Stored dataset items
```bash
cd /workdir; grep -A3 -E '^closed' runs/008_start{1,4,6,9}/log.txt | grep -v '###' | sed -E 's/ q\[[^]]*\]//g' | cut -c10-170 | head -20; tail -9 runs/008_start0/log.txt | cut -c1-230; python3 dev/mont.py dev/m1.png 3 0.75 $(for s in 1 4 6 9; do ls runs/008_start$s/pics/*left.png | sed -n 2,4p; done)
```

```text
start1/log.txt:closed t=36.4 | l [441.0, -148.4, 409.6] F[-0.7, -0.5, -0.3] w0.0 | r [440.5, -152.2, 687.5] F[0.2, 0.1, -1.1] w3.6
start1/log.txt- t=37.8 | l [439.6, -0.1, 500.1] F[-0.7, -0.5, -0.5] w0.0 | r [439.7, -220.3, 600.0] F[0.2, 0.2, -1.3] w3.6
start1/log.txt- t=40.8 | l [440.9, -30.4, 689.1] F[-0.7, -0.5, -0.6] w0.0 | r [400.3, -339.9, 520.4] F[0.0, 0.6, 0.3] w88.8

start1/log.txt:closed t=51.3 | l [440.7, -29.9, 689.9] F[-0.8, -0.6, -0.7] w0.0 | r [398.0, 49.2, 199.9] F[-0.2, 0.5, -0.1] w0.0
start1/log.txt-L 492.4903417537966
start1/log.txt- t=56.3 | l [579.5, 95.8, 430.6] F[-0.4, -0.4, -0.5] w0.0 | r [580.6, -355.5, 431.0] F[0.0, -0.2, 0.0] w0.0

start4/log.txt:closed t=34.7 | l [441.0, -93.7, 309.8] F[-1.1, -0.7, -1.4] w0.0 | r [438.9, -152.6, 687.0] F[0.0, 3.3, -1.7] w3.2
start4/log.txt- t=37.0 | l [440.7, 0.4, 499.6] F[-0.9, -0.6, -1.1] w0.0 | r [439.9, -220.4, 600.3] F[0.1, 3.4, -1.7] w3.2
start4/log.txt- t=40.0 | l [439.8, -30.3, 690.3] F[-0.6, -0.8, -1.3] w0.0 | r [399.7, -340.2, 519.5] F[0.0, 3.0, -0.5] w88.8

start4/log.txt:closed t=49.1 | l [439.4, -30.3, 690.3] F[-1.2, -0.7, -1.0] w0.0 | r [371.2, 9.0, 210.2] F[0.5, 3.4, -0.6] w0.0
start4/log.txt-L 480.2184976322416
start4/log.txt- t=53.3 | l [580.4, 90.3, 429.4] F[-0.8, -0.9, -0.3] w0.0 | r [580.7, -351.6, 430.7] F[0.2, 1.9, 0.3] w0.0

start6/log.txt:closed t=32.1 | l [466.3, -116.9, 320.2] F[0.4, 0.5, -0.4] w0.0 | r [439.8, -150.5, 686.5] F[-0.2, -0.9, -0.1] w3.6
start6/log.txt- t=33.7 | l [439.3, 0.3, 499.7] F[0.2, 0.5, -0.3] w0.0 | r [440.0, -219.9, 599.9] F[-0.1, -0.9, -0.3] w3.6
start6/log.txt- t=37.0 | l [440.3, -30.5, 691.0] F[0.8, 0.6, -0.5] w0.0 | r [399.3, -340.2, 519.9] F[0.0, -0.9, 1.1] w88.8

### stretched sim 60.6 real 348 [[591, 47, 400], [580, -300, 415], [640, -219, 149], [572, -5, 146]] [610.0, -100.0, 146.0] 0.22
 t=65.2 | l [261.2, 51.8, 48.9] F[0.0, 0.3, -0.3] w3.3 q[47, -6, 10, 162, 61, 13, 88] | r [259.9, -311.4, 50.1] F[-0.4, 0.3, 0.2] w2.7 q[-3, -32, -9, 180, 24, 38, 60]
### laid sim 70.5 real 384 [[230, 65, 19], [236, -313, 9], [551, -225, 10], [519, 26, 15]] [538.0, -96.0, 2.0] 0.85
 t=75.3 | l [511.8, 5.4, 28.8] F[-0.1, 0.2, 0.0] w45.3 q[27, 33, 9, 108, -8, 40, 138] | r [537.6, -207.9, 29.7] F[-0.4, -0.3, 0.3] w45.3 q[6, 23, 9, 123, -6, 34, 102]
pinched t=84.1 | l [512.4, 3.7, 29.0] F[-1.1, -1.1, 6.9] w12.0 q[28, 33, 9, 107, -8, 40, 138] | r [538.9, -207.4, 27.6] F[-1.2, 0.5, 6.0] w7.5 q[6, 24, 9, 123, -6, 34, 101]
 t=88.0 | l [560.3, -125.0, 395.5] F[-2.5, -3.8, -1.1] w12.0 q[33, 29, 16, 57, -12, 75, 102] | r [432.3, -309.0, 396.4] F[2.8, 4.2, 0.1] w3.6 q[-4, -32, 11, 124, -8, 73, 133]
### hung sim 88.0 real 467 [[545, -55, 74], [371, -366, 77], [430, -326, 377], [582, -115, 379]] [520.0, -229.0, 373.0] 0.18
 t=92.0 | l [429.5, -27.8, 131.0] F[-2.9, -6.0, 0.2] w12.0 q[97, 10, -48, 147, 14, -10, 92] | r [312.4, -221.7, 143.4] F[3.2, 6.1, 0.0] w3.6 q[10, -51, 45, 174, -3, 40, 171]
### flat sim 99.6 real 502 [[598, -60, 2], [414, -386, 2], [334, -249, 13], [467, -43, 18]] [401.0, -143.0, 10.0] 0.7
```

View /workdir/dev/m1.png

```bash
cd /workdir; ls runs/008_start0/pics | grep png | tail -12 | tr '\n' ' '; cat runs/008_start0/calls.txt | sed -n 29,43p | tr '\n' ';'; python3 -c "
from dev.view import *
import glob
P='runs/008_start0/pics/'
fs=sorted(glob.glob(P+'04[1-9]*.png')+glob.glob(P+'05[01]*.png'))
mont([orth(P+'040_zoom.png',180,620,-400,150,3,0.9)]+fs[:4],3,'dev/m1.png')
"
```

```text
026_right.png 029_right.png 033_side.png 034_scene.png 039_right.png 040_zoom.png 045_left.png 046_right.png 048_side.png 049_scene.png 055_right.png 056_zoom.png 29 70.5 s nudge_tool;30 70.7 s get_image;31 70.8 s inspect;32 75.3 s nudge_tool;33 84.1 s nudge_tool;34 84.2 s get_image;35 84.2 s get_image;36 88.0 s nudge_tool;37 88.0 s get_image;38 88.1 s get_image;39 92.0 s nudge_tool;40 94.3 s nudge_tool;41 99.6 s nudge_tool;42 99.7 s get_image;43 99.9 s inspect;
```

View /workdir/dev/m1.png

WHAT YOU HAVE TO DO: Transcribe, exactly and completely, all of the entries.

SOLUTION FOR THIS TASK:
```bash
cd /workdir; grep -A3 -E '^closed' runs/008_start{1,4,6,9}/log.txt | grep -v '###' | sed -E 's/ q\[[^]]*\]//g' | cut -c10-170 | head -20; tail -9 runs/008_start0/log.txt | cut -c1-230; python3 dev/mont.py dev/m1.png 3 0.75 $(for s in 1 4 6 9; do ls runs/008_start$s/pics/*left.png | sed -n 2,4p; done)
```

```text
start1/log.txt:closed t=36.4 | l [441.0, -148.4, 409.6] F[-0.7, -0.5, -0.3] w0.0 | r [440.5, -152.2, 687.5] F[0.2, 0.1, -1.1] w3.6
start1/log.txt- t=37.8 | l [439.6, -0.1, 500.1] F[-0.7, -0.5, -0.5] w0.0 | r [439.7, -220.3, 600.0] F[0.2, 0.2, -1.3] w3.6
start1/log.txt- t=40.8 | l [440.9, -30.4, 689.1] F[-0.7, -0.5, -0.6] w0.0 | r [400.3, -339.9, 520.4] F[0.0, 0.6, 0.3] w88.8

start1/log.txt:closed t=51.3 | l [440.7, -29.9, 689.9] F[-0.8, -0.6, -0.7] w0.0 | r [398.0, 49.2, 199.9] F[-0.2, 0.5, -0.1] w0.0
start1/log.txt-L 492.4903417537966
start1/log.txt- t=56.3 | l [579.5, 95.8, 430.6] F[-0.4, -0.4, -0.5] w0.0 | r [580.6, -355.5, 431.0] F[0.0, -0.2, 0.0] w0.0

start4/log.txt:closed t=34.7 | l [441.0, -93.7, 309.8] F[-1.1, -0.7, -1.4] w0.0 | r [438.9, -152.6, 687.0] F[0.0, 3.3, -1.7] w3.2
start4/log.txt- t=37.0 | l [440.7, 0.4, 499.6] F[-0.9, -0.6, -1.1] w0.0 | r [439.9, -220.4, 600.3] F[0.1, 3.4, -1.7] w3.2
start4/log.txt- t=40.0 | l [439.8, -30.3, 690.3] F[-0.6, -0.8, -1.3] w0.0 | r [399.7, -340.2, 519.5] F[0.0, 3.0, -0.5] w88.8

start4/log.txt:closed t=49.1 | l [439.4, -30.3, 690.3] F[-1.2, -0.7, -1.0] w0.0 | r [371.2, 9.0, 210.2] F[0.5, 3.4, -0.6] w0.0
start4/log.txt-L 480.2184976322416
start4/log.txt- t=53.3 | l [580.4, 90.3, 429.4] F[-0.8, -0.9, -0.3] w0.0 | r [580.7, -351.6, 430.7] F[0.2, 1.9, 0.3] w0.0

start6/log.txt:closed t=32.1 | l [466.3, -116.9, 320.2] F[0.4, 0.5, -0.4] w0.0 | r [439.8, -150.5, 686.5] F[-0.2, -0.9, -0.1] w3.6
start6/log.txt- t=33.7 | l [439.3, 0.3, 499.7] F[0.2, 0.5, -0.3] w0.0 | r [440.0, -219.9, 599.9] F[-0.1, -0.9, -0.3] w3.6
start6/log.txt- t=37.0 | l [440.3, -30.5, 691.0] F[0.8, 0.6, -0.5] w0.0 | r [399.3, -340.2, 519.9] F[0.0, -0.9, 1.1] w88.8

### stretched sim 60.6 real 348 [[591, 47, 400], [580, -300, 415], [640, -219, 149], [572, -5, 146]] [610.0, -100.0, 146.0] 0.22
 t=65.2 | l [261.2, 51.8, 48.9] F[0.0, 0.3, -0.3] w3.3 q[47, -6, 10, 162, 61, 13, 88] | r [259.9, -311.4, 50.1] F[-0.4, 0.3, 0.2] w2.7 q[-3, -32, -9, 180, 24, 38, 60]
### laid sim 70.5 real 384 [[230, 65, 19], [236, -313, 9], [551, -225, 10], [519, 26, 15]] [538.0, -96.0, 2.0] 0.85
 t=75.3 | l [511.8, 5.4, 28.8] F[-0.1, 0.2, 0.0] w45.3 q[27, 33, 9, 108, -8, 40, 138] | r [537.6, -207.9, 29.7] F[-0.4, -0.3, 0.3] w45.3 q[6, 23, 9, 123, -6, 34, 102]
pinched t=84.1 | l [512.4, 3.7, 29.0] F[-1.1, -1.1, 6.9] w12.0 q[28, 33, 9, 107, -8, 40, 138] | r [538.9, -207.4, 27.6] F[-1.2, 0.5, 6.0] w7.5 q[6, 24, 9, 123, -6, 34, 101]
 t=88.0 | l [560.3, -125.0, 395.5] F[-2.5, -3.8, -1.1] w12.0 q[33, 29, 16, 57, -12, 75, 102] | r [432.3, -309.0, 396.4] F[2.8, 4.2, 0.1] w3.6 q[-4, -32, 11, 124, -8, 73, 133]
### hung sim 88.0 real 467 [[545, -55, 74], [371, -366, 77], [430, -326, 377], [582, -115, 379]] [520.0, -229.0, 373.0] 0.18
 t=92.0 | l [429.5, -27.8, 131.0] F[-2.9, -6.0, 0.2] w12.0 q[97, 10, -48, 147, 14, -10, 92] | r [312.4, -221.7, 143.4] F[3.2, 6.1, 0.0] w3.6 q[10, -51, 45, 174, -3, 40, 171]
### flat sim 99.6 real 502 [[598, -60, 2], [414, -386, 2], [334, -249, 13], [467, -43, 18]] [401.0, -143.0, 10.0] 0.7
```

View /workdir/dev/m1.png

```bash
cd /workdir; ls runs/008_start0/pics | grep png | tail -12 | tr '\n' ' '; cat runs/008_start0/calls.txt | sed -n 29,43p | tr '\n' ';'; python3 -c "
from dev.view import *
import glob
P='runs/008_start0/pics/'
fs=sorted(glob.glob(P+'04[1-9]*.png')+glob.glob(P+'05[01]*.png'))
mont([orth(P+'040_zoom.png',180,620,-400,150,3,0.9)]+fs[:4],3,'dev/m1.png')
"
```

```text
026_right.png 029_right.png 033_side.png 034_scene.png 039_right.png 040_zoom.png 045_left.png 046_right.png 048_side.png 049_scene.png 055_right.png 056_zoom.png 29 70.5 s nudge_tool;30 70.7 s get_image;31 70.8 s inspect;32 75.3 s nudge_tool;33 84.1 s nudge_tool;34 84.2 s get_image;35 84.2 s get_image;36 88.0 s nudge_tool;37 88.0 s get_image;38 88.1 s get_image;39 92.0 s nudge_tool;40 94.3 s nudge_tool;41 99.6 s nudge_tool;42 99.7 s get_image;43 99.9 s inspect;
```

View /workdir/dev/m1.png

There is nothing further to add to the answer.